Modified Transportation Opens Up World to Disabled in Phnom Penh
PHNOM PENH —
For Reaksmey Mary and her family, a recent trip for a health checkup at a Phnom Penh hospital included a detour through downtown and visits to shopping malls.
The trip was a milestone for the group, who could no longer transport Reaksmey by motorbike. For years, she remained homebound on the Mekong River island of Koh Oknha Te, 15 kilometers from Phnom Penh.
Today, Reaksmey and her family use Mobilituk, a service for the physically disabled. Mobilituk has five tuk-tuks — small three-wheel motorized vehicles — that have been modified by Agile Design Group, a Phnom Penh-based organization that specializes in design projects that promote the inclusion of disabled people into everyday life.
Reaksmey was disabled with a serious illness when she was six months old. Her mother, Khem Vy, 47, told VOA that since her daughter was about 10 years old, “we could no longer take Mary anywhere by motorbike.” The family tried using a regular tuk-tuk, but that proved difficult as well. The driver would struggle to get Reaksmey and her wheelchair into the cab.
“The wheelchair is very heavy. I am alone and I can’t do it unless we have two people to hold her tightly,” Khem said. “We stopped taking her out, so she stayed at home on the bed all the time.”
Today, the Mobilituk — with a steel ramp that pulls down to allow a wheelchair to roll up — gives Reaksmey and her peers freedom. Or, as blogger John Morris wrote in an enthusiastic review of a Mobilituk: “affordable, wheelchair transportation means that disability in a developing country no longer has to be a sentence of house arrest.”
According to Cambodia’s Ministry of Social Affairs, by 2015 there were more than 50,000 physically disabled people in Cambodia. The Asian Development Bank estimates that as much as 15 percent of the population, placed at 15.9 million in 2016 by the CIA World Factbook, live with physical or mental disabilities.
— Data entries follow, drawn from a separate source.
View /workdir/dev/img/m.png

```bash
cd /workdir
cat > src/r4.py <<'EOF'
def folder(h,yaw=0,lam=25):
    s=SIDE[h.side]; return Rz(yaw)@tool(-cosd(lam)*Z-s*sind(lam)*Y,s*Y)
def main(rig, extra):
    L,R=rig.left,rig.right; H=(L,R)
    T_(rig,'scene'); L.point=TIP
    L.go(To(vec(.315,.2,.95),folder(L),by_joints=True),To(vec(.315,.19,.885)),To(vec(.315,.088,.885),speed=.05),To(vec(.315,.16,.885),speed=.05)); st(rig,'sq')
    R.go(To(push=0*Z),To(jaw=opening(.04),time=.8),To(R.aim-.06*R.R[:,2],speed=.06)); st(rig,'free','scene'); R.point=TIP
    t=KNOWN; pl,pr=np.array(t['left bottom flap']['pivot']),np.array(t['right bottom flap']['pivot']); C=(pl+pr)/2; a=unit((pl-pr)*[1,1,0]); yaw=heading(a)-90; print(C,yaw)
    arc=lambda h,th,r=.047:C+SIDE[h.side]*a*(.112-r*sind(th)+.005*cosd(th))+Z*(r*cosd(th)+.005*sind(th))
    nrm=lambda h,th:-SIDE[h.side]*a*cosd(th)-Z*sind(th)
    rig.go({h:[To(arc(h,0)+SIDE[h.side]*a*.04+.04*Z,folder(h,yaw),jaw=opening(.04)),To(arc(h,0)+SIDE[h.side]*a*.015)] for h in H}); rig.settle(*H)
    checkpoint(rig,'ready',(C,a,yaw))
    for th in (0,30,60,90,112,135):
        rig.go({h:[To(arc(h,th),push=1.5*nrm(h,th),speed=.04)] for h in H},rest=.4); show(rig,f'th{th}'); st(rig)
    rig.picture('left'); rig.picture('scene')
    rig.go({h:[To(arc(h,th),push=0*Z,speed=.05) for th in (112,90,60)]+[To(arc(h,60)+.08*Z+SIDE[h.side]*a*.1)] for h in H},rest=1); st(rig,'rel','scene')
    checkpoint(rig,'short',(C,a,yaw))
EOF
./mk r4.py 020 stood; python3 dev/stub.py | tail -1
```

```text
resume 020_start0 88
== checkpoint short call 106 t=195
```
Even in developed nations, disabled people encounter transportation hurdles, but in developing nations like Cambodia, the barriers are often higher.
Widespread benefits
Agile Design Group, working with the International Committee of the Red Cross, plans to expand the fleet of Mobilituks in the northern provinces of Cambodia. Keogh Johnston, an ADG engineer, told VOA Khmer that while the Mobilituk program benefits people with disabilities, it has been a rewarding project in other ways, too.
“When you see somebody, who never had the opportunity to see the city or go to a shopping mall or see more monuments,” he said, “the joy that brings to them to see, you are just inspired to contribute more.”
Mobilituks also expand opportunities for tuk-tuk drivers. A month after getting his tuk-tuk converted to a Mobilituk, driver Keo Sarout had two disabled clients, including Reaksmey.
“My clients said it’s more convenient than a car or other vehicle,” he said.
And Keo is pleased he can help. “I think I could help the society by helping the disabled persons as they find it quite difficult to travel anywhere,” he said.
He added that other tuk-tuk drivers, having seen his Mobilituk, were interested in having the steel ramp installed on their vehicles.
With access to a Mobilituk, Reaksmey has traveled to the Royal Palace, Independence Monument, shopping malls, and the hospital. With her mother and an aunt along for the ride, these excursions are no longer ordeals.
Reaksmey looks healthier and happier now, said Khem.
“Although her body got hurt the first time she went on Mobilituk, because it was almost 20 years that she has not moved her body properly, she feels very happy,” Khem said.
“I asked her if she still wants to go out after hurting herself; she nodded her head with a happy smile.”
This story was produced by the VOA Khmer Service.